You can accept Afterpay on Square by enabling it in your Square Dashboard under Payment Methods. There’s no separate application or third-party integration needed, but your business must fall into an approved merchant category, and the processing fees are significantly higher than standard card rates.
How to Enable Afterpay in Square Dashboard
Log in to your Square Dashboard and navigate to your Payment Methods settings. If your business qualifies, you’ll see an option to enable Afterpay. Toggle it on, and you can start accepting Afterpay payments for in-person sales, online checkout, invoices, and virtual terminal transactions.
Only account owners or team members with the “account and settings” permission can enable Afterpay. Once it’s activated, any team member with checkout permission to take payments can process an Afterpay transaction. There’s no additional hardware required for in-person sales. Afterpay works through your existing Square POS app, whether you’re using Square POS, Retail POS, Restaurants POS, or Appointments POS.
Eligibility Requirements
Your business must be in an approved merchant category. Square doesn’t publish a full list of approved categories, so the fastest way to check is to log in and look at your Payment Methods page. If Afterpay appears as an option, you’re eligible.

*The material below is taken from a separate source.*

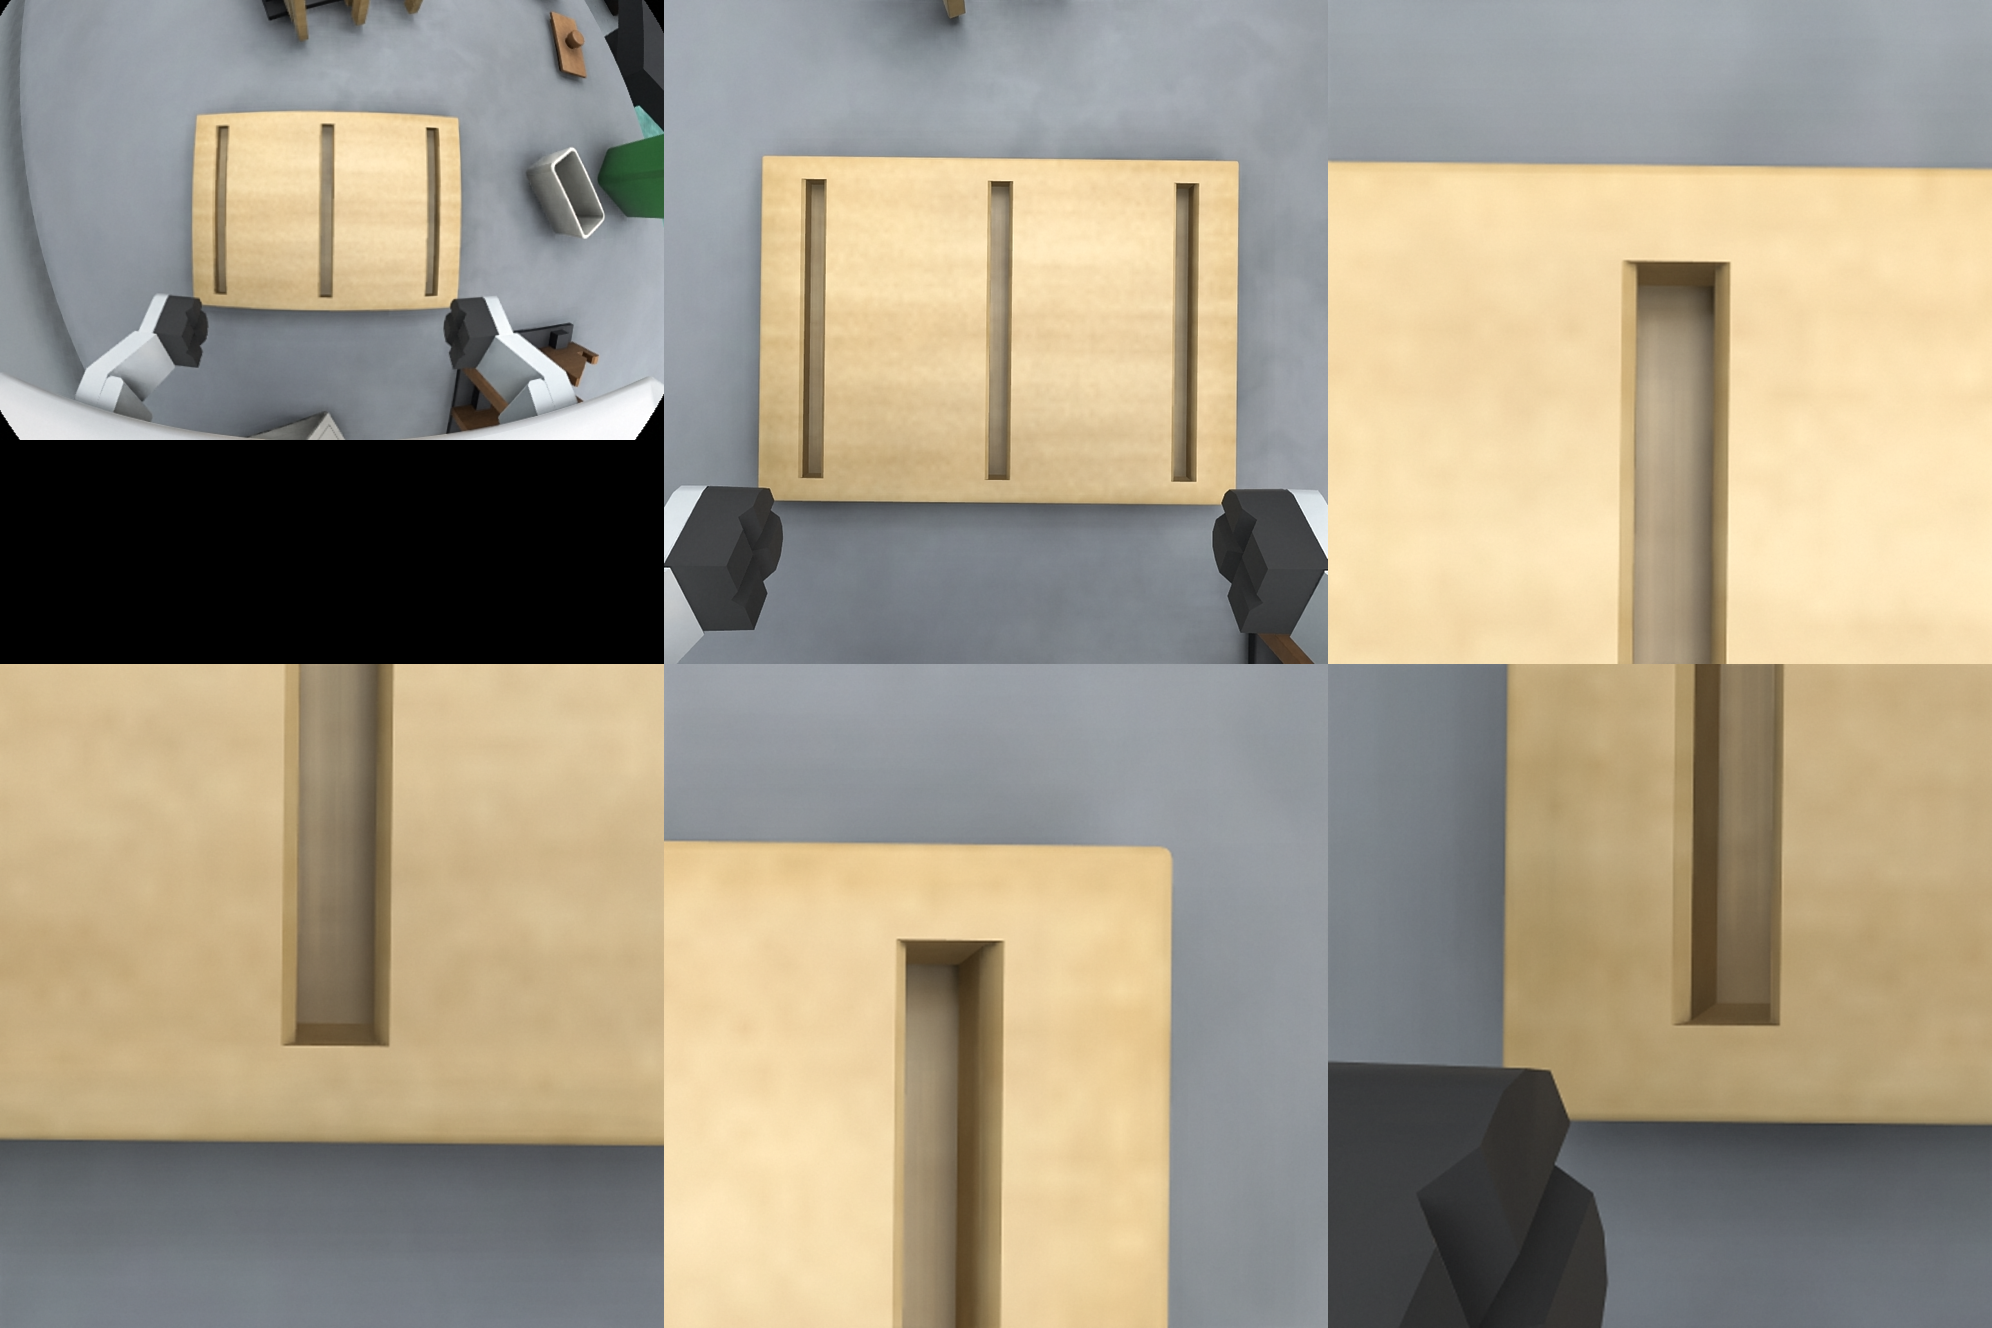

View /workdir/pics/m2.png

Certain product types are explicitly restricted. You cannot use Afterpay for gift cards, reloadable debit cards, or cash equivalents. Alcoholic beverages, tobacco, e-cigarettes, and vaping products are off-limits. So are weapons, ammunition, gambling-related goods, prescription drugs, adult content, and counterfeit or pirated products. If your business sells items in one of these categories, the option to enable Afterpay either won’t appear or could be revoked after activation.
What Afterpay Costs You
Afterpay transactions carry a flat rate of 6% plus 30 cents per transaction, regardless of how the sale happens. That rate applies to in-person payments, online orders, invoices, and virtual terminal entries. Unlike standard card processing fees, the Afterpay rate doesn’t change based on your Square subscription tier or any custom pricing you may have negotiated.
To put that in perspective, a standard in-person card transaction on the free Square plan costs 2.6% plus 15 cents. On a $100 sale, that’s $2.75 in fees. The same $100 sale through Afterpay costs $6.30. That’s more than double. For online sales, the gap narrows slightly since standard online processing already runs 2.9% to 3.3% plus 30 cents, but Afterpay is still nearly twice as expensive.

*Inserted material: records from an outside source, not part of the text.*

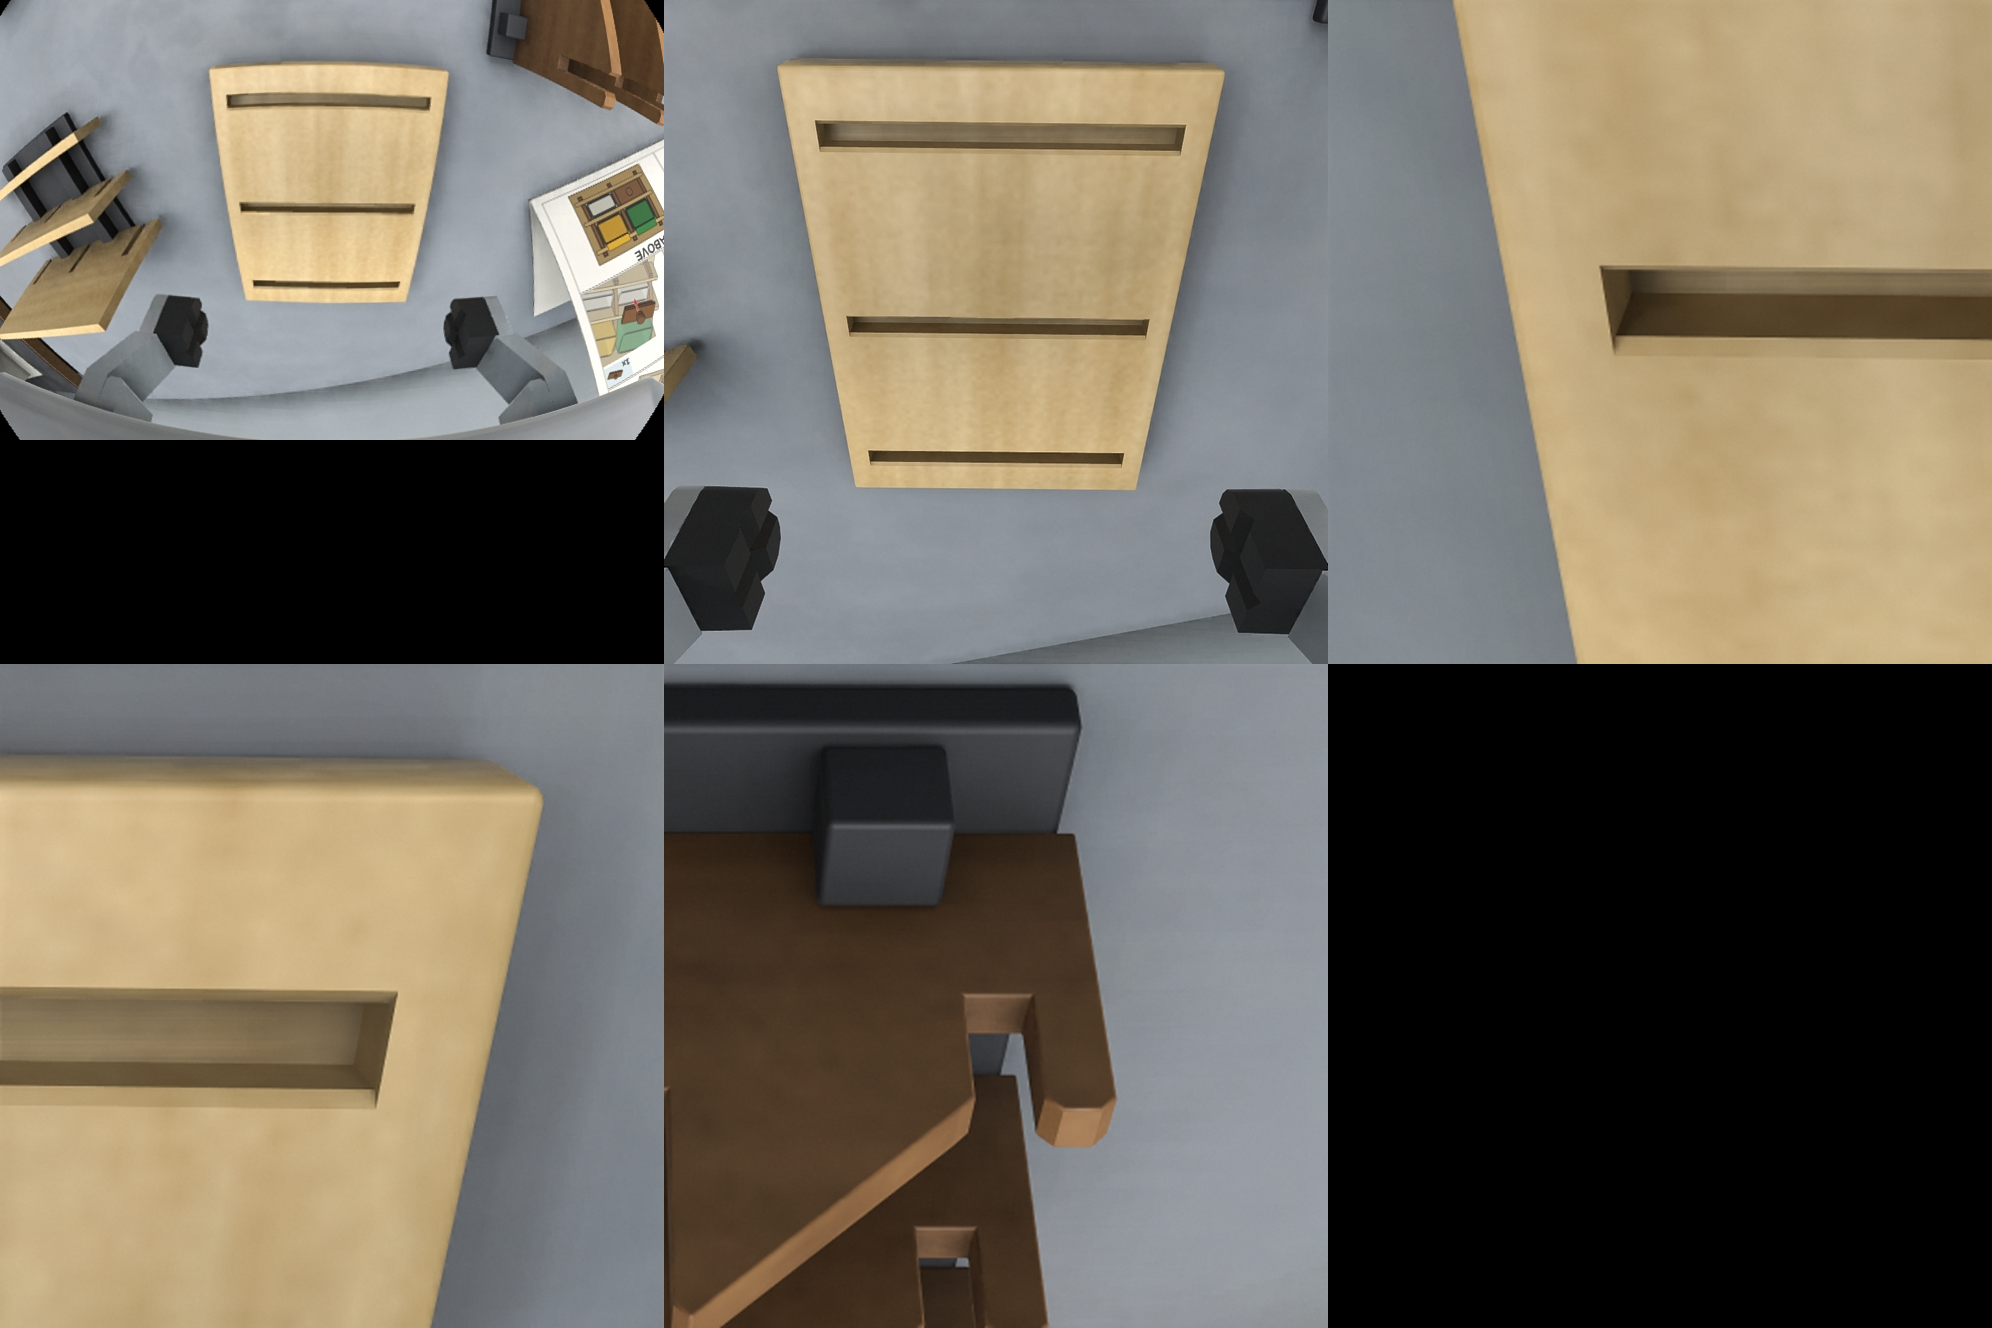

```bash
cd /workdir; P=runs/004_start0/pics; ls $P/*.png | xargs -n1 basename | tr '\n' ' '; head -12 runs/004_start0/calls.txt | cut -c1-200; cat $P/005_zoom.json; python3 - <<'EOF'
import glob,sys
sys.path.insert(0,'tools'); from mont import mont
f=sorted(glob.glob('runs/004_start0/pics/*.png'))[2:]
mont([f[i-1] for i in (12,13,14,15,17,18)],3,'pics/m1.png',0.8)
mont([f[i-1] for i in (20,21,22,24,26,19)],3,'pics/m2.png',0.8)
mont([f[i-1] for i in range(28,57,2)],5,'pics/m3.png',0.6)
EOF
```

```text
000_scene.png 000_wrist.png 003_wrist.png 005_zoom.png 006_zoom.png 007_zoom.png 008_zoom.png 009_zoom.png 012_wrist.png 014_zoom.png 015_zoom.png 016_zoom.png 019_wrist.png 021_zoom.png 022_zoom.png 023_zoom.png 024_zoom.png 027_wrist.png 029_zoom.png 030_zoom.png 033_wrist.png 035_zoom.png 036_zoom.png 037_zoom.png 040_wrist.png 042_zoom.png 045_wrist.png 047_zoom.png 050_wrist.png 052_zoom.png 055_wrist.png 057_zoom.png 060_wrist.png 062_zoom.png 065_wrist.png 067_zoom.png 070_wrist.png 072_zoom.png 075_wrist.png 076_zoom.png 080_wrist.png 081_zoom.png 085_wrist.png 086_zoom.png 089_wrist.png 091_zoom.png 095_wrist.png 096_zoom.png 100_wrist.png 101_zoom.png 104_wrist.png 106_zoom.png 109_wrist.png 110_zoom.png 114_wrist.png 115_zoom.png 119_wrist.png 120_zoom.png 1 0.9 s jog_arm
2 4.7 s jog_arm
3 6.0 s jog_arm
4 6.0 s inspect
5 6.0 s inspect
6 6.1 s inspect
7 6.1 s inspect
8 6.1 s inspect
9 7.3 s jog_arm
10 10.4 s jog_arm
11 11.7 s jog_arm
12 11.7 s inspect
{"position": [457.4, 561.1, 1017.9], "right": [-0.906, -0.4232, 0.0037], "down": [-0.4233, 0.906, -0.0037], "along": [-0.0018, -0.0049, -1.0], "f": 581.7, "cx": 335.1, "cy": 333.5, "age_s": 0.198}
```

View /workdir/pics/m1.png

The tradeoff is that buy-now-pay-later options can increase average order size and conversion rates, especially for discretionary purchases. Whether the higher fee makes sense depends on your margins and how much the payment flexibility matters to your customers.
How Afterpay Works for Your Customer
When a customer chooses Afterpay at checkout, they pay 25% of the total upfront. Afterpay splits the remaining balance into three additional payments, each due two weeks apart. The customer deals with Afterpay directly for those installments. You don’t manage the payment plan, chase late payments, or take on any credit risk.
For in-person sales, the customer scans a QR code or barcode from their Afterpay app at your Square terminal. For online sales through Square Online, Afterpay appears as a payment option during checkout. In both cases, the transaction shows up in your Square Dashboard like any other sale, with the Afterpay fee already deducted.
Handling Refunds
You process Afterpay refunds through your Square Dashboard or POS the same way you would any other refund. When you issue a refund, the customer’s remaining Afterpay installments are adjusted accordingly. If they’ve already made payments beyond the refund amount, Afterpay handles returning the excess to the customer. Keep in mind that the 6% plus 30 cents processing fee you paid on the original transaction is not refunded to you, which is consistent with how Square handles standard card refund fees.
When Afterpay Makes Sense
Afterpay tends to work best for businesses selling products in the $50 to $500 range, where splitting the cost into four payments makes a meaningful difference in a customer’s willingness to buy. Retailers, beauty and wellness businesses, and service providers with mid-range price points see the most benefit. If your average transaction is under $20, the higher processing fee eats into your margin without much conversion lift, since customers rarely need a payment plan for small purchases.
You receive the full payment from Square on your normal payout schedule, minus the processing fee. There’s no waiting for the customer to finish their installment plan. That immediacy is one of the main advantages over offering your own payment plans, which would require you to absorb the credit risk and manage collections yourself.